I repeatedly urged him to go to a shelter, but he refused, saying they were not safe. I have listed the reasons why it was worth trying.

“I know you want better for me, Miss Hall,” he said once, listening to my exasperation. “It won't always be so.”

I want better for all of them: the people I met and the ones I never did. Not everyone?

They do not have to be heroic figures to deserve homes, more than the people who already live in homes are heroic. I cannot guarantee that any of these people has even taken a nap if your grass or, what is worse, went to the bathroom. But such cases only underline that society must provide the basic needs of each person to meet dignity: eat, sleep and other bodily functions. (And I have written editorials who ask for more public baths throughout the city).
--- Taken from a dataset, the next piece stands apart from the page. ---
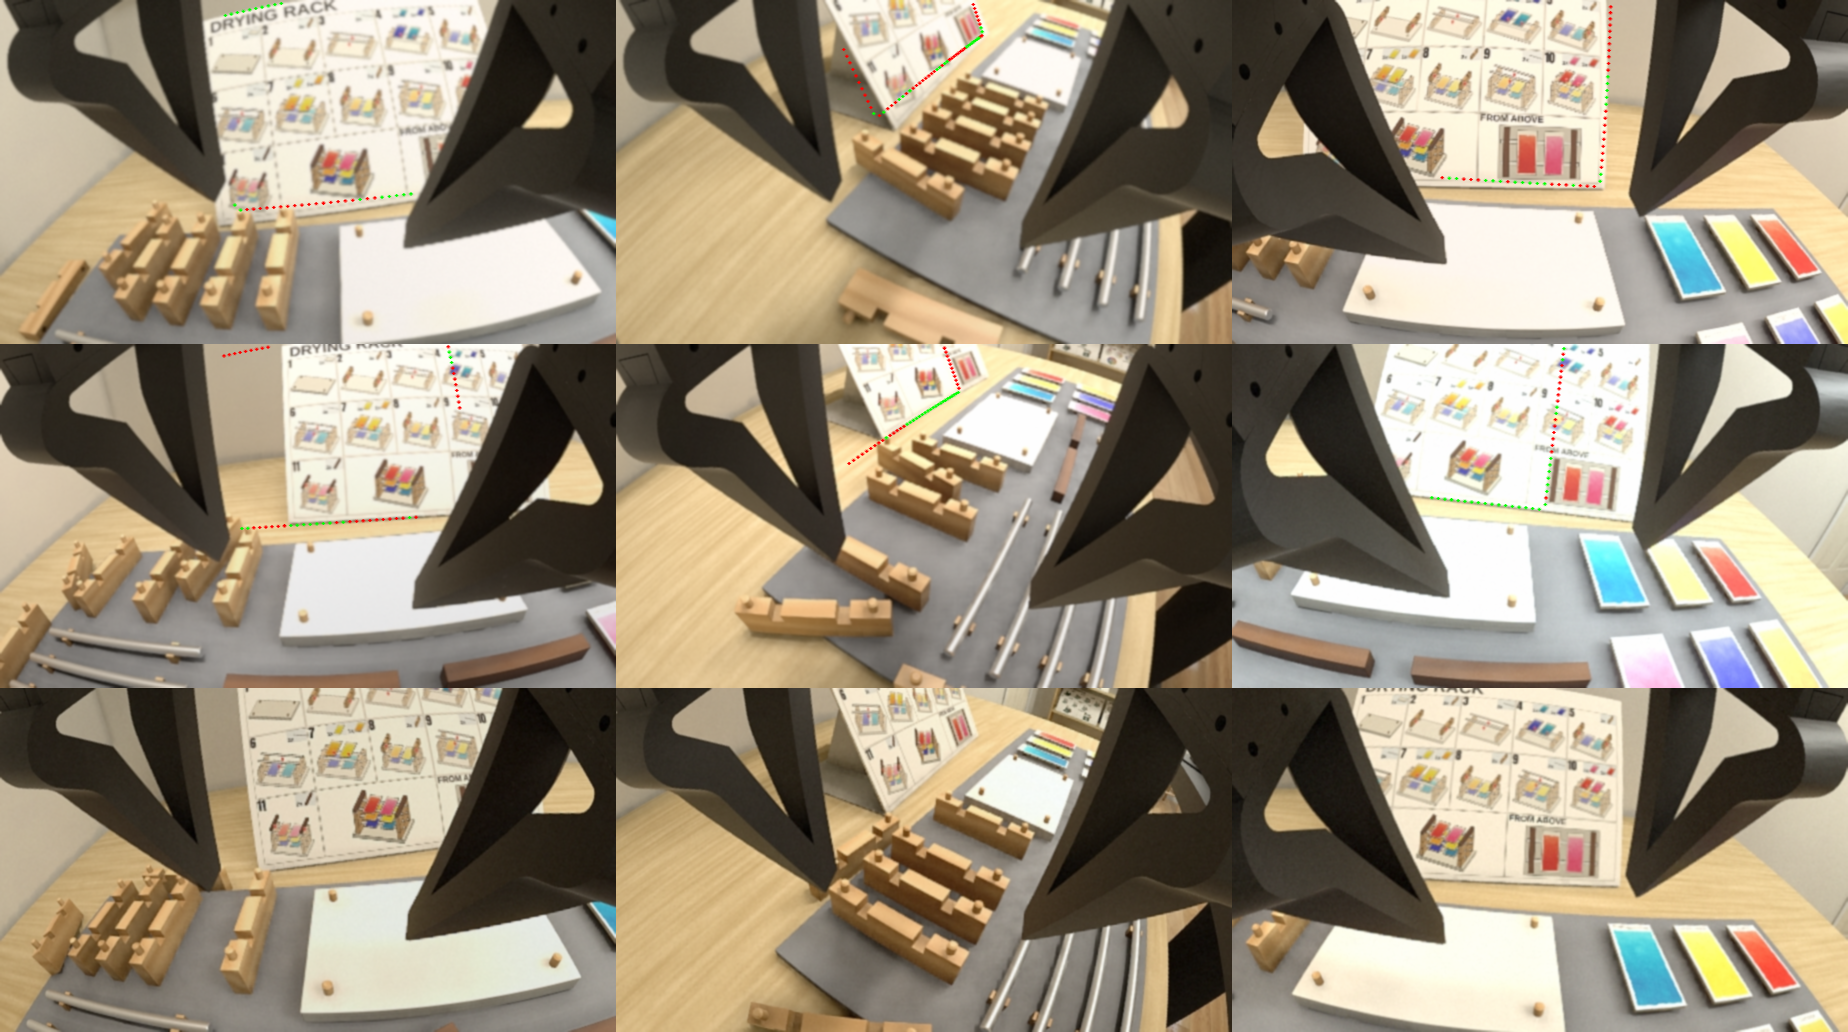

We should want something better for all people who are so impoverished, that they became fashionable by mental illness or substance abuse, but especially for poverty. They are hindered by an economy in which housing is a merchandise, an investment that is a value in value without reason beyond that is scarce and, therefore, more and more valuable for its owner and decreasingly accessible to the large number of angels who cannot pay thousands of dollars a month for rent.

There are 75,000 people without bone in Los Angeles County. (Around 45,000 of them live in the city of Los Angeles) All need permanent homes.

Once I talked to an assembly of students in a private school with Emily Martiniuk, a woman who previously has no home. She began asking the students, in primary and secondary degrees, what they wanted to be when they grew up. The hands shot while marking several professions. “Now,” he said, “How many of you want to be homeless?”

Each trip to the lack of housing is different. The only thing that every non -sunk person shares is this: nobody intended to be homeless. In the case of Martiniuk, paralyzing diseases and depression made him lose his job and his family. “My life collapsed,” he told the students. But with medical care and help from social workers, he found permanent support housing, then another apartment subsidized by a housing coupon, and now often speaks to several elected groups and officials about their experiences.

I have spent years and thousands and thousands of words arguing measures that would increase funds for both services and home that homeless people need, the type of services that helped Emily. I have scolded people to oppose the homes for homeless people in their neighborhoods, even when they voted for the measures that would put aside funds for it, and hugging the anti -pampism ordinances as the way to get the homeless people out of their neighborhoods.

Anti -pampism ordinances do not make people disappear. They are simply pushed to another person's neighborhood.

“Housing for homeless people” is an inappropriate name, really. Instantly eliminates the problem it names, because as soon as people enter their apartments, they stop being homeless. Those who suffered mental illnesses or substance abuse, and overwhelming poverty, will still have those struggles, of course, but now they can face them with the knowledge of a safe place to sleep every night. That matters. Think about a problem that you have faced, and how much more difficult it would have been if it had not taken place to sleep, shower, store your possessions or use the bathroom.

In this last piece, I write as a member of this honorable editorial board that has long worried about people and their destiny in Los Angeles and beyond, I challenge you to worry about providing homes to the people who need them. I challenge you to welcome new affordable homes when it is proposed in your community, because as an angel that presents this crisis, you know how many lives could change the house: how many lives could save. They hold the politicians of Los Angeles not insisting that they maintain these developments outside their neighborhood, but by demanding that they build more of them in all our neighborhoods.

Angels cannot prosper if there is a community of people safely in homes and another forced sidewalks.